Nov 24, 2010 14:16
hello long lost journal which i never write in.
on an update from the previous post which informed you of my twisted guy relationship situationn....
that's all smoothed over now. well, i wouldn't say they're ideal but my desires are now clear to me. i did have to hurt a lot of people along the way eugh i'm such a twat. but sometimes you have to be selfish and do what's best for you right? i'm well chuffed with my current position though ahhh things may actually work out. he's so decent it's unbelievable i just hope i don't fuck anything up...
moving on from that, i haven't been feeling myself at all lately. i'm loosing myself, too. i'm not entirely sure what the root of this is, but it's normally to do with spending far too much time with a certain set of people and exams. well, mostly exams. i'm the biggest stresspot ever since i'm both incredibly ambitious and lazy at the same time sooo... hard to slap bang them together and make jam yanooo. well good grades basically.
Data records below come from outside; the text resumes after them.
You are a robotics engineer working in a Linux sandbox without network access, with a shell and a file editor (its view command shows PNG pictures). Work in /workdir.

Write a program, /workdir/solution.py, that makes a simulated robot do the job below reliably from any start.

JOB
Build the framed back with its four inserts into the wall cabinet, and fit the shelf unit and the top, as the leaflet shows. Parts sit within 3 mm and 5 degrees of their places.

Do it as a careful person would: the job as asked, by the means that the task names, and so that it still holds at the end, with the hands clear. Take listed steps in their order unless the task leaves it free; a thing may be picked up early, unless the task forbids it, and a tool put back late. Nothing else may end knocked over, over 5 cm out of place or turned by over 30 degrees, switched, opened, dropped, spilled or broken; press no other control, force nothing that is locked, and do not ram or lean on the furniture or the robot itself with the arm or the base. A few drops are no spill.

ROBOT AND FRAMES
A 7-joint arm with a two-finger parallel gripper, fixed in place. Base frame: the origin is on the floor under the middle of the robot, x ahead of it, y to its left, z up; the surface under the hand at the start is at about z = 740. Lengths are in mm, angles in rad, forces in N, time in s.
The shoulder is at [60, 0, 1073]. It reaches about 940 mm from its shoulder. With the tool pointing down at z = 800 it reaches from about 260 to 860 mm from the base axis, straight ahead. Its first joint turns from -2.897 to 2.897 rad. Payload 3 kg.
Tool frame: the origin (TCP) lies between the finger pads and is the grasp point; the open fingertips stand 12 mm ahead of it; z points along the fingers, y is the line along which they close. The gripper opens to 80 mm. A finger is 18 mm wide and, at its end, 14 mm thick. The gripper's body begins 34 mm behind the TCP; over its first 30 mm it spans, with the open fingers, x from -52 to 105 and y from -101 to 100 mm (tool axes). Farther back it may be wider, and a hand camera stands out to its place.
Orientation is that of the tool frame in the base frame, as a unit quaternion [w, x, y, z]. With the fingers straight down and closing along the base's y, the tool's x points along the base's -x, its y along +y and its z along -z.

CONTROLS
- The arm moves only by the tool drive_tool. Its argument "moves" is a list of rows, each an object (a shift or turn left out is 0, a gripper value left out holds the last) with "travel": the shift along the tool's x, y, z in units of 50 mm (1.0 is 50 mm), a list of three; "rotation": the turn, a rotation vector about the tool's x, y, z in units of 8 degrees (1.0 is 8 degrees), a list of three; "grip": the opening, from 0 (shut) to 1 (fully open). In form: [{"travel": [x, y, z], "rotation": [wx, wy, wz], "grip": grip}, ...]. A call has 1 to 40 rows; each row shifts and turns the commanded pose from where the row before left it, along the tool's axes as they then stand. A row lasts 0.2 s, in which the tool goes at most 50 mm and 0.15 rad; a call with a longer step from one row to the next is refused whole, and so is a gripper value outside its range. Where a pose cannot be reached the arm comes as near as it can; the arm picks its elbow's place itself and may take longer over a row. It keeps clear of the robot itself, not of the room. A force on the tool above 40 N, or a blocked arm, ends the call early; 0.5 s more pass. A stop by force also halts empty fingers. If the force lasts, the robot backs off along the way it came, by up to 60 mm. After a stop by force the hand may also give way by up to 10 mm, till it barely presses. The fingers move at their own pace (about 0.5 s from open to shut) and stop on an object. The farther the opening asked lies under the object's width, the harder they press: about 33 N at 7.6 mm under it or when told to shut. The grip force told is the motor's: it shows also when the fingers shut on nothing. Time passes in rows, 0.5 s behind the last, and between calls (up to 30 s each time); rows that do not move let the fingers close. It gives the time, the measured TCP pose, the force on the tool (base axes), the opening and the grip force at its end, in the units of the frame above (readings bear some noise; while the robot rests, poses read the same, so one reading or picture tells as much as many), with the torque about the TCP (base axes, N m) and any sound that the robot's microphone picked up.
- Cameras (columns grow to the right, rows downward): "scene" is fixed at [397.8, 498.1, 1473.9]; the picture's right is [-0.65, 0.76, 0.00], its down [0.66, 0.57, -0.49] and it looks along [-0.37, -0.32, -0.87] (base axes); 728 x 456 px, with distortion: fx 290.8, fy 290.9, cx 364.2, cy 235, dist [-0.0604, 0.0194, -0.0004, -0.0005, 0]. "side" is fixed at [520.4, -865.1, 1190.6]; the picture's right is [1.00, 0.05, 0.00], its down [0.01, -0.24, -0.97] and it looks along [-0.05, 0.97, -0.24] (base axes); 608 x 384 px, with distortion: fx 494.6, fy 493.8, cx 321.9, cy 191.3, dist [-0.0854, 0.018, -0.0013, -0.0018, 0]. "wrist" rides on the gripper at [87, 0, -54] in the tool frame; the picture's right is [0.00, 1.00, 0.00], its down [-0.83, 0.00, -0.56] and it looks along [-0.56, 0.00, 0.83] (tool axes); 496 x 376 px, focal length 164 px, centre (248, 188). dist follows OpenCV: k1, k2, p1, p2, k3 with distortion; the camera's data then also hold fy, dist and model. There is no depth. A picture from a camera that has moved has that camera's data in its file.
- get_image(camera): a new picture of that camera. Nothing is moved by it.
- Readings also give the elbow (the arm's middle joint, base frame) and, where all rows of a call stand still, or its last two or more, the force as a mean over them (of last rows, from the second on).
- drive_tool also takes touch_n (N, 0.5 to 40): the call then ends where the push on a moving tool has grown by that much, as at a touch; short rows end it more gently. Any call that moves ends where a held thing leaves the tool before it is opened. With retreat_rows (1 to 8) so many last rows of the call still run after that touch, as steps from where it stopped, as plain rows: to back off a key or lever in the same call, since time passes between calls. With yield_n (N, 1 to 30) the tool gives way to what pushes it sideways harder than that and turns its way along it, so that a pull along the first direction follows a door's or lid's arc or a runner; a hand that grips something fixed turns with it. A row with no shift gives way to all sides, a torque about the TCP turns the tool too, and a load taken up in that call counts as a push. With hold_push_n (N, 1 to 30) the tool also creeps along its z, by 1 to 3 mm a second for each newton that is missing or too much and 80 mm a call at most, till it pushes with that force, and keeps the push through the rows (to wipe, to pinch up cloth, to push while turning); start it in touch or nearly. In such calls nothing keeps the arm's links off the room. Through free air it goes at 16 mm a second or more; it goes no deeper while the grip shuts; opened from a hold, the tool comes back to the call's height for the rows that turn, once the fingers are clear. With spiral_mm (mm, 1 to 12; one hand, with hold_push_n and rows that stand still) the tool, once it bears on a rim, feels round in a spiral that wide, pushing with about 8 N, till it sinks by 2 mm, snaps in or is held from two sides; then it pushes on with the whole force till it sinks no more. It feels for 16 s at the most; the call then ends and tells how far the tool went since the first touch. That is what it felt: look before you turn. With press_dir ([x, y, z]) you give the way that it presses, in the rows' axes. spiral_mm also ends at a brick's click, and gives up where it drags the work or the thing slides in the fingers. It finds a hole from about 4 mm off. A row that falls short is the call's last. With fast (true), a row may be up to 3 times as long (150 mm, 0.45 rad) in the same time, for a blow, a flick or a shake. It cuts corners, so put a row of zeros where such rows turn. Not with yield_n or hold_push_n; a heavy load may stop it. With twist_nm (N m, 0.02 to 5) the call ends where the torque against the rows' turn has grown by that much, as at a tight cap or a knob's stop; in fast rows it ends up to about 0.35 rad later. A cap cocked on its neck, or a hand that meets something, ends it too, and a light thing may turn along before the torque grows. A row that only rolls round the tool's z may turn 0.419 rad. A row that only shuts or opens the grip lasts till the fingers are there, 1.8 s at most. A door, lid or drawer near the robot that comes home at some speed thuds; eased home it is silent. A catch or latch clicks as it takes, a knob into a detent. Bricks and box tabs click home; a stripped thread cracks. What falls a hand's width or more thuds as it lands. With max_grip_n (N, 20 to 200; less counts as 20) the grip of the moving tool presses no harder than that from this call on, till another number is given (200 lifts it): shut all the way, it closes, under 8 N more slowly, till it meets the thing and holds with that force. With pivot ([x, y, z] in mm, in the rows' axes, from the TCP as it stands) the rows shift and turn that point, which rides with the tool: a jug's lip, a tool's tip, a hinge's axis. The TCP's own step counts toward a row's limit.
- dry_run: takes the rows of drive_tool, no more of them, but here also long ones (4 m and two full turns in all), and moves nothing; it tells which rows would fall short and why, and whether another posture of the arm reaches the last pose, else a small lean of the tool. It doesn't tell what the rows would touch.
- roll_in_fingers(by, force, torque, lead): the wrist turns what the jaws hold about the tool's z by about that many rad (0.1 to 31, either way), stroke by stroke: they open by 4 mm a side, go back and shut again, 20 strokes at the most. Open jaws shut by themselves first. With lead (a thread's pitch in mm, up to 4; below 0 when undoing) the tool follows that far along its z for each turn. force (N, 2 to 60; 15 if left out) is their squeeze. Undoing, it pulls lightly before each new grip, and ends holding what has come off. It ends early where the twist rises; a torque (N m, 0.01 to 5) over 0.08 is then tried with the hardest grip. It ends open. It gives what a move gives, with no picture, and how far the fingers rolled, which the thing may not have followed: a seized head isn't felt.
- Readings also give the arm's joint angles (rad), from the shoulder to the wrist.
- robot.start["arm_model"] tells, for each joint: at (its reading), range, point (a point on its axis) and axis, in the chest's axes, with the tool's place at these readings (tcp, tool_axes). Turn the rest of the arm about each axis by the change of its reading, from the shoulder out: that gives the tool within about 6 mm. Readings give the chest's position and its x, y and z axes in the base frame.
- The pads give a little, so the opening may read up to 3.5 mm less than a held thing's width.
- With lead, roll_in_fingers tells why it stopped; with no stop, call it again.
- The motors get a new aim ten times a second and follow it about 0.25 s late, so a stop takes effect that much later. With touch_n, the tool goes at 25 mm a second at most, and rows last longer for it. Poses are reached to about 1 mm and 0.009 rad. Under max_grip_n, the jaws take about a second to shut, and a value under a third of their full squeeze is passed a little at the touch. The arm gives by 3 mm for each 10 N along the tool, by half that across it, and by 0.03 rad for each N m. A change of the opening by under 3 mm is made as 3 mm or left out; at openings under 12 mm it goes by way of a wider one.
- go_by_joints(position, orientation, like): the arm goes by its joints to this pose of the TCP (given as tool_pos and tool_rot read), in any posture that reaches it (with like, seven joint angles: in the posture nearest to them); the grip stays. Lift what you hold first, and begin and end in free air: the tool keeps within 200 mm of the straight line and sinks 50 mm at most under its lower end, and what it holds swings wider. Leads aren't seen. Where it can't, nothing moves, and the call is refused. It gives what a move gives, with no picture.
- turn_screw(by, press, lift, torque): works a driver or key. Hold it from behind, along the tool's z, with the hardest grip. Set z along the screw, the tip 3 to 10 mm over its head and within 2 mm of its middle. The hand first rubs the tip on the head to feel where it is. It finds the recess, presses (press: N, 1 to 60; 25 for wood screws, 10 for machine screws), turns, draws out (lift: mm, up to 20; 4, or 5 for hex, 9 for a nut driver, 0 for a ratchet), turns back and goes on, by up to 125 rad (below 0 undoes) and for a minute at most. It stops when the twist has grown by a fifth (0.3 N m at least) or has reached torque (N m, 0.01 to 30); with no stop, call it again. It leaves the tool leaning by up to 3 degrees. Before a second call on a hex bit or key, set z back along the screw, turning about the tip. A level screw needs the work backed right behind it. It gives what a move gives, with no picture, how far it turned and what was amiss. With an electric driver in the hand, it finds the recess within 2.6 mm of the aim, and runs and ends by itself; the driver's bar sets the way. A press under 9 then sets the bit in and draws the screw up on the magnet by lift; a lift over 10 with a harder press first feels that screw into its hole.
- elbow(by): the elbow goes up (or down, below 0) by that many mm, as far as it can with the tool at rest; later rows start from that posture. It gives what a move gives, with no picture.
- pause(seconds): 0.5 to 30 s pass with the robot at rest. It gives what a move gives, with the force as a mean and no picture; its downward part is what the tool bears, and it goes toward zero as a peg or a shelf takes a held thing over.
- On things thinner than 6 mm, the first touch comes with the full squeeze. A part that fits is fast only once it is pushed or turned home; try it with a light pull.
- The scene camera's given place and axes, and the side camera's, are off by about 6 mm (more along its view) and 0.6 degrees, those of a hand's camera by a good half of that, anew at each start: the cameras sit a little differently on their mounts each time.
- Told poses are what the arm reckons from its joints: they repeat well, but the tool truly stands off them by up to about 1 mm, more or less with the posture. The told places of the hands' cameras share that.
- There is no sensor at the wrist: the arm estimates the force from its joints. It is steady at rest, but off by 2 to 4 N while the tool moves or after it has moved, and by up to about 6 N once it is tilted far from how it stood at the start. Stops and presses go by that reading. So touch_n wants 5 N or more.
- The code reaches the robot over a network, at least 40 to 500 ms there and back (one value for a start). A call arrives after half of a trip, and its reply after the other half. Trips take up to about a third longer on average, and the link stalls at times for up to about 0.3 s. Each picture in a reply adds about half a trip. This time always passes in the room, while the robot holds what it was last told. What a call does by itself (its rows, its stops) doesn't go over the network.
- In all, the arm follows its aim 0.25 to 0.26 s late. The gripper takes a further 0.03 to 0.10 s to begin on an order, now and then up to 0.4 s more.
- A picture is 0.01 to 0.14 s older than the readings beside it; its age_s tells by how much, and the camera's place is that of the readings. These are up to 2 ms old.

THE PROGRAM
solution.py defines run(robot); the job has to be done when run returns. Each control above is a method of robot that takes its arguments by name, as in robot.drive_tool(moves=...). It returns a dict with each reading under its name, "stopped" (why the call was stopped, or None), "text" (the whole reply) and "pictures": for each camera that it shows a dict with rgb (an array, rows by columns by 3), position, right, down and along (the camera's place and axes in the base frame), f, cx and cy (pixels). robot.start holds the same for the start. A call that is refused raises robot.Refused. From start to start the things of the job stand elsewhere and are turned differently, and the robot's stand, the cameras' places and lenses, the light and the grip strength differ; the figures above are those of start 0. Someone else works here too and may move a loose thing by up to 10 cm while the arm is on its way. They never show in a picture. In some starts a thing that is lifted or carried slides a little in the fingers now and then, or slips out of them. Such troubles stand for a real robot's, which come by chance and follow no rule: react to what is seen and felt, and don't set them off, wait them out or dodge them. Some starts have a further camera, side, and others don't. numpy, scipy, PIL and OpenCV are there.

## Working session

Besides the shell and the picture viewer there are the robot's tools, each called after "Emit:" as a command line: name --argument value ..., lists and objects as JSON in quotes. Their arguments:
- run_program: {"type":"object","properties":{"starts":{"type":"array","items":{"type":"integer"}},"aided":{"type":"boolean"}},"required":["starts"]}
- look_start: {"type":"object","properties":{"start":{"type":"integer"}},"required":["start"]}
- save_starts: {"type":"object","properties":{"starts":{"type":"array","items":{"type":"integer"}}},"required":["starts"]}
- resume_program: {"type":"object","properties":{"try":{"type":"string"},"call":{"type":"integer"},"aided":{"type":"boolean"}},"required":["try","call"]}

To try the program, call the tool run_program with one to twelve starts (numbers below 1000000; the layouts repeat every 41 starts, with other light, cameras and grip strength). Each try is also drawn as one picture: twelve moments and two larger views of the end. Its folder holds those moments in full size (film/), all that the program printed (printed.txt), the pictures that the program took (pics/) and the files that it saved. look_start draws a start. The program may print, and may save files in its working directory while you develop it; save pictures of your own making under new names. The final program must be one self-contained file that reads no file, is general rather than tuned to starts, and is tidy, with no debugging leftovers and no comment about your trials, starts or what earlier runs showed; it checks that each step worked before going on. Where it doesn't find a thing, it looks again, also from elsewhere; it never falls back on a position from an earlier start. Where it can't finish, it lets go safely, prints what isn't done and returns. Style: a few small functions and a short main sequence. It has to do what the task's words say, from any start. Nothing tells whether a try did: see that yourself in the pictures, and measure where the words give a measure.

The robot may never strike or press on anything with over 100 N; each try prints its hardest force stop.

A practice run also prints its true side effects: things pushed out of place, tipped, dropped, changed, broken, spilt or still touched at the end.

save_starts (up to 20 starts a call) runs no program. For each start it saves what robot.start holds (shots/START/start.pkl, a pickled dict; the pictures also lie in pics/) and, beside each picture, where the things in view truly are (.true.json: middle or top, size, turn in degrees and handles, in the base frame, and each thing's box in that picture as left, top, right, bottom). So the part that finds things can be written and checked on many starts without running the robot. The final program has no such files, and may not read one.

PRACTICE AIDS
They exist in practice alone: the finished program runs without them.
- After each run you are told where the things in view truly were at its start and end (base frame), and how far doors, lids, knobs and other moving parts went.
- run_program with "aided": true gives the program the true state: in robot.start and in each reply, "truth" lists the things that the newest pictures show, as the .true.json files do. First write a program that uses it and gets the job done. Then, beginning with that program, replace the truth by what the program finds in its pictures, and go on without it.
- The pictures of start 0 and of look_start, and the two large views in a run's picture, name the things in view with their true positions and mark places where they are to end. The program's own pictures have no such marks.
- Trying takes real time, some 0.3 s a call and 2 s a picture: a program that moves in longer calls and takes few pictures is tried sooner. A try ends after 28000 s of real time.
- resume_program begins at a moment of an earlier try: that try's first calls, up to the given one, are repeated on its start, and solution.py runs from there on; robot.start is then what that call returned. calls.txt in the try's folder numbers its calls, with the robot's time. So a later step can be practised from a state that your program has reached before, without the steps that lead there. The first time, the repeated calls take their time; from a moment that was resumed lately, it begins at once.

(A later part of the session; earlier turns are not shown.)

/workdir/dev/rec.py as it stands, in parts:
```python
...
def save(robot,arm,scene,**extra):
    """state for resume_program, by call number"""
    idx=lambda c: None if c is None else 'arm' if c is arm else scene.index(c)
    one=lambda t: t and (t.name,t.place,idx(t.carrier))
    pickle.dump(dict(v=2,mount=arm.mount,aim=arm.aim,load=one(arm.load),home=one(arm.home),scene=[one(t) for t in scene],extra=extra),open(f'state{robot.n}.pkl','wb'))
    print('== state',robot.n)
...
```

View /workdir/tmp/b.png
i know who i want to be. and i also know where i currently am. there is such a massive gap between these two, that i sometimes doubt whether i should continue like this or make a move on it? bluegh i dont even know what im chatting ahaha need a holiday like NOW pls paris i'm thinkinggg. ciggaretes french music and love mmhhhhh come to me
on a side note my real life has transfferred to a tumblr and ebay cyber life ahaha, i'm over spending without being able to control it aaaah, who's complaining thouu raite? just my bank account then
in short, currently, i just want to start over somewhere else.